I could fill a book with my observations of what technology really does provide advantages and to whom. For some riders, tinfoil chains, 18-cog cassettes and brifters are as necessary as machine guns were to modern industrialized warfare. But a rock never jams or misfires. Do you need a machine gun? Is it really worth buying, maintaining and toting around all the time? If the answer is yes, get the machine gun. My problem is that the industry always assumes the answer is yes. And when they do offer you a rock, it's a cheap, crumbly rock. And you have trouble finding much in between the rock and the machine gun.
Good stuff is out there. It goes to trade shows. The hands-on experience is far better than trying to analyze something from pictures and a written description, or even a video. At Interbike I could poke around at my own pace, generally undisturbed by booth attendants who were busy trolling for orders from the real buyers. I could look at something from whatever angle I wanted, for as long as I wanted. I don't know if I'll actually go to a trade show again, but it does seem worthwhile when it had not for so long.
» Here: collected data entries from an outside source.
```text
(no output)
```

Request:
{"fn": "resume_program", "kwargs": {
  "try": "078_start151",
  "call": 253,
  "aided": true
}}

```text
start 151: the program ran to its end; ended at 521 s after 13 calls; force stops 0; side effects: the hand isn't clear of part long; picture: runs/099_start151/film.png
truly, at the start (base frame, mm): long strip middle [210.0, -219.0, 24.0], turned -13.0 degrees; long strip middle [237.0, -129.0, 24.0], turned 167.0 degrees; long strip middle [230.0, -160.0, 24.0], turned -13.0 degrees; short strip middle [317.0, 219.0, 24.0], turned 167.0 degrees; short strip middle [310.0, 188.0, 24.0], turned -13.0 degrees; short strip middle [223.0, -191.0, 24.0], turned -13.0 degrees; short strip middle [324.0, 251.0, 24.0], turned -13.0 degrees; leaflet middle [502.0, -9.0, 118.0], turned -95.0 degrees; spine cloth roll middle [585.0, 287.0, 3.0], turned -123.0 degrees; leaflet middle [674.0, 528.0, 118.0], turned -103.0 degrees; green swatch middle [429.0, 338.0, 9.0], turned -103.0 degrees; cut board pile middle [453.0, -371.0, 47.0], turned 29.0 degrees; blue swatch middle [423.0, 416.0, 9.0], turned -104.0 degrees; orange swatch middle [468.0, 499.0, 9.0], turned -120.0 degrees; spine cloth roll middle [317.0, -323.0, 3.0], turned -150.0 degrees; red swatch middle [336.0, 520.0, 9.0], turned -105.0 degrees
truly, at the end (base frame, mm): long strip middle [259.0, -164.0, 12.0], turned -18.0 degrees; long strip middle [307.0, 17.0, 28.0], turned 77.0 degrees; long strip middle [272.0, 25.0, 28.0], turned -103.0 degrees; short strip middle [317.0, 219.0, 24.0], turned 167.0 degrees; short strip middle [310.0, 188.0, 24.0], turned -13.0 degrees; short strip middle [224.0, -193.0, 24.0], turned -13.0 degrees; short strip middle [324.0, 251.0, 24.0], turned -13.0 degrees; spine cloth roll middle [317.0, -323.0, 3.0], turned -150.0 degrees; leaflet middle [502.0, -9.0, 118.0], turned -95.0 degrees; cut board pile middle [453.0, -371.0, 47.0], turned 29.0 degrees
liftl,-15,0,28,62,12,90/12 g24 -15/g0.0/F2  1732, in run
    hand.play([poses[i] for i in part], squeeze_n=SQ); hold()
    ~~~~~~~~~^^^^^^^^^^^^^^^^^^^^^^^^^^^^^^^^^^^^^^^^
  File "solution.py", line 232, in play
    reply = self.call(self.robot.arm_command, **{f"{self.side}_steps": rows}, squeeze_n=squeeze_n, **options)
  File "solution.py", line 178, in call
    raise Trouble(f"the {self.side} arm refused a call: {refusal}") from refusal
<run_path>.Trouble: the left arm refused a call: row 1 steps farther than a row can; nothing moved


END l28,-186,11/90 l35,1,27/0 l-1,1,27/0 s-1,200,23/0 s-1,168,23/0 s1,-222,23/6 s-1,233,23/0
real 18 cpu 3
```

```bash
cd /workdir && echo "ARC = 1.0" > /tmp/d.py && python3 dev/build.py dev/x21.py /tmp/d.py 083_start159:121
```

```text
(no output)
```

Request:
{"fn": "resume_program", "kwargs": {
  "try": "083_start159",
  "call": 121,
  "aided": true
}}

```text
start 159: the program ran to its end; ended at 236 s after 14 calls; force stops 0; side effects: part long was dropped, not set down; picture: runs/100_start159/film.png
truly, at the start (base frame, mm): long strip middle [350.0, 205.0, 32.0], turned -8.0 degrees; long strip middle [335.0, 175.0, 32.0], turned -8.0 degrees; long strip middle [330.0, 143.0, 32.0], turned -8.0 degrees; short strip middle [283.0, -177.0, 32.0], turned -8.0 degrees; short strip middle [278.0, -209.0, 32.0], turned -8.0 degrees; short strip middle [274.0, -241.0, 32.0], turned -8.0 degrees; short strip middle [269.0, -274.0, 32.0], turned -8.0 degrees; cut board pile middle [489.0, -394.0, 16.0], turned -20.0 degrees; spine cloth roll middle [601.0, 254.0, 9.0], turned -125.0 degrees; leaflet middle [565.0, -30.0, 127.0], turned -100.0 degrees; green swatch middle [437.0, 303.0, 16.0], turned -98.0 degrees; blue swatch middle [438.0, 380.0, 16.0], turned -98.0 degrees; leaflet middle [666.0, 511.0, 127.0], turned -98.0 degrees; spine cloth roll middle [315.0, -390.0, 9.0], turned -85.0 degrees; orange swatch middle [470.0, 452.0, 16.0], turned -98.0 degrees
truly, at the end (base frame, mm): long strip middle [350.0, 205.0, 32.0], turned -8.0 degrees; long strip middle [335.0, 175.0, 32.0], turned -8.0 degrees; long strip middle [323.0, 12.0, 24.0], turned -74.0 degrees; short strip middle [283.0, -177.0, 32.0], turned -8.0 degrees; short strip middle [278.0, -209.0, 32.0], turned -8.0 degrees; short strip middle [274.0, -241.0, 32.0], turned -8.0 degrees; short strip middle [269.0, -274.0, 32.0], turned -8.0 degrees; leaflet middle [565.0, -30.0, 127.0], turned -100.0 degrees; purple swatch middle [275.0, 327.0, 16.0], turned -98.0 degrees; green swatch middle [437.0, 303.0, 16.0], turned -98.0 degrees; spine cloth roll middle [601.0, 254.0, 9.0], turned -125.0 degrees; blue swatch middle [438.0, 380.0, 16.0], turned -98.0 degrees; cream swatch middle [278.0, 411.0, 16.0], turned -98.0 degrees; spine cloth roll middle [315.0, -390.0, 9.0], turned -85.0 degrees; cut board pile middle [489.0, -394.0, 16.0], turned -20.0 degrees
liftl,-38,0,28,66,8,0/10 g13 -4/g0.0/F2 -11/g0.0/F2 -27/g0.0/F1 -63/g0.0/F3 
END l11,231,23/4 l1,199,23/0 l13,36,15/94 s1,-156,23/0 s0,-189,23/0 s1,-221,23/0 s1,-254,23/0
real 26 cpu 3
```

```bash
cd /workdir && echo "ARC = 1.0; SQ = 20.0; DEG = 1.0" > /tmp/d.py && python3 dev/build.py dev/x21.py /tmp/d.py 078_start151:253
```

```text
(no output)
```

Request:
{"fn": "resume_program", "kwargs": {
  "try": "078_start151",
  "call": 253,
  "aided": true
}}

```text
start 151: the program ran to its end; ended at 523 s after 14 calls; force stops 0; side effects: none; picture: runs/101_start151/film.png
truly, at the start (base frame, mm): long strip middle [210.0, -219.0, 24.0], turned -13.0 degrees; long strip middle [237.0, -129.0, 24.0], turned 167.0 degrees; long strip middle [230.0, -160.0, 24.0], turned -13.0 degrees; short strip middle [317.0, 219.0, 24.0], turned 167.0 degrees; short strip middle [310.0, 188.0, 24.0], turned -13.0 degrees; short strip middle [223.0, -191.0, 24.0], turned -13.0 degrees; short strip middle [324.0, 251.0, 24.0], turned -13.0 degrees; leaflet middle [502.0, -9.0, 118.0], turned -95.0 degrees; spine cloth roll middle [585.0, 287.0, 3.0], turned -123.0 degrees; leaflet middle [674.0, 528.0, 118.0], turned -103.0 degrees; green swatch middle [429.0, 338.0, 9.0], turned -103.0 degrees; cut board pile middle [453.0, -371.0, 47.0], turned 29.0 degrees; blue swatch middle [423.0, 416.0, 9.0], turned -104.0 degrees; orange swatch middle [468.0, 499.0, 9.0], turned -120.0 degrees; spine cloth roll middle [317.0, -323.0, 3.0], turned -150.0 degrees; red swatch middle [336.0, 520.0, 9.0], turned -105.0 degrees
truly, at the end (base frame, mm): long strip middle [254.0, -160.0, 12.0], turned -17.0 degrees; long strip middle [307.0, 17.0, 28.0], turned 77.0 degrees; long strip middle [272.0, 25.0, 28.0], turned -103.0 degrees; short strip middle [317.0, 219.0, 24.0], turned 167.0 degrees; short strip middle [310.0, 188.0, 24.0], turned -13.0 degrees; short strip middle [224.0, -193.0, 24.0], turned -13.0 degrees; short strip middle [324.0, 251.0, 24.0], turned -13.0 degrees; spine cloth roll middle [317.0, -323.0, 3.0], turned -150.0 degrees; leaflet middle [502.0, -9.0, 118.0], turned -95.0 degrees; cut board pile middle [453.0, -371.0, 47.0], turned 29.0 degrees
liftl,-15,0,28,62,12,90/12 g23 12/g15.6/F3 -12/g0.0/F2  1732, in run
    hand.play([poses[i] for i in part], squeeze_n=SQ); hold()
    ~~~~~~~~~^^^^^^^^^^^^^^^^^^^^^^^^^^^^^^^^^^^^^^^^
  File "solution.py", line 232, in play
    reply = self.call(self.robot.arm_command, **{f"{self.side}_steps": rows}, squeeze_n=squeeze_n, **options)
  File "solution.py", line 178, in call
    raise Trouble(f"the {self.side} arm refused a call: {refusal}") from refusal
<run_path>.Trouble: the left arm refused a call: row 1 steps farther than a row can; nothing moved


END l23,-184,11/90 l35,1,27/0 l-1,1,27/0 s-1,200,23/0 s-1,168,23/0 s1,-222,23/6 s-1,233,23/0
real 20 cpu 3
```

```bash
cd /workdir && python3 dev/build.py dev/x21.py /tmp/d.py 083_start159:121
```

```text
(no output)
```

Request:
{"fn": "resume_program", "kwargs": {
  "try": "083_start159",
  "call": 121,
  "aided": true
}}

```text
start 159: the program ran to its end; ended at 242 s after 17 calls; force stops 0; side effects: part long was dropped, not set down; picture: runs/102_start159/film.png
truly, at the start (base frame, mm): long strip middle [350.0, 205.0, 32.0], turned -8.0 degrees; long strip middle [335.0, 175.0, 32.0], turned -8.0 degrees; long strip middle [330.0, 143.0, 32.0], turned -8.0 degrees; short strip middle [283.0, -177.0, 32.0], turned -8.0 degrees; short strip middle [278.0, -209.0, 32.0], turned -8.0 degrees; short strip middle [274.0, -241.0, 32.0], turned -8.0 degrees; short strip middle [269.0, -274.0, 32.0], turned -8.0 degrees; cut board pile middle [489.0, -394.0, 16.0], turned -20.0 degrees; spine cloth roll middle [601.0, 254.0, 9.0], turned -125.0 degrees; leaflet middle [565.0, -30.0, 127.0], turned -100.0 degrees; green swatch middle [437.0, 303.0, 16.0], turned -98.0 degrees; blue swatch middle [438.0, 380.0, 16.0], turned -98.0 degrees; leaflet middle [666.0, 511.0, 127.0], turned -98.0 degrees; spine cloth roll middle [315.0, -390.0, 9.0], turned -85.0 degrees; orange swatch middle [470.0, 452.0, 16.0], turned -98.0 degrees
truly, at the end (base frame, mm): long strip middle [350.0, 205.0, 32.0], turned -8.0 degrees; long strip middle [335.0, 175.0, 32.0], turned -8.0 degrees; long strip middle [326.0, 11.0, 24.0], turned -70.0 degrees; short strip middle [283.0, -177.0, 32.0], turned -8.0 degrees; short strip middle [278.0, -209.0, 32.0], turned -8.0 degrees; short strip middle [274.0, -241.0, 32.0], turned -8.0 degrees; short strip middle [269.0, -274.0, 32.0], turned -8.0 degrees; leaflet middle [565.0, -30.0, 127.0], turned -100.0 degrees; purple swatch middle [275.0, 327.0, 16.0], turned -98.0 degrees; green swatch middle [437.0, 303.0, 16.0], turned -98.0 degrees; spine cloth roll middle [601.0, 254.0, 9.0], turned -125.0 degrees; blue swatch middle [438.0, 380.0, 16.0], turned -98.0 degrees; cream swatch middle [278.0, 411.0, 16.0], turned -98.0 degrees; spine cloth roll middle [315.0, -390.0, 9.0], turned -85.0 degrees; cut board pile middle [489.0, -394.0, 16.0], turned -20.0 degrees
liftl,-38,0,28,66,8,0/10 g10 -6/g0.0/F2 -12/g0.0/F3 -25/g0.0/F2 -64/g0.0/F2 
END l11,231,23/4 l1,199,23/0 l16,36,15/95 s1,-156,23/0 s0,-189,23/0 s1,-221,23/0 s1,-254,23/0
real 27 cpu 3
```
My negative is your positive. I'm the guy who grabs your collar and yanks you back so you don't walk off a cliff while admiring a beautiful sunset. I'm the guy who warns you you're about to step in dog crap because you're looking up at the colorful fall foliage. While you're distracted by the attractions I'm looking for hornet's nests and poison ivy. I'm never going to be a cheerleader for anything, but that doesn't mean I hate everything. Take advantage of that. I may make you feel like an idiot for sucking up the propaganda and buying the sparkly new thing, but that's the first step on the road to deeper understanding of your tools, what they can do for you and what the industry that markets them to you really owes you. They owe you solid value and really good explanations, for a start.
3 comments:
That was pretty sweet, dude. Keep directing us around that dog crap!
Where do I get one of those Shimano toilets?
Shimano never put the toilet into production. Even the prototype has disappeared. Maybe they feared that profits would go down the drain.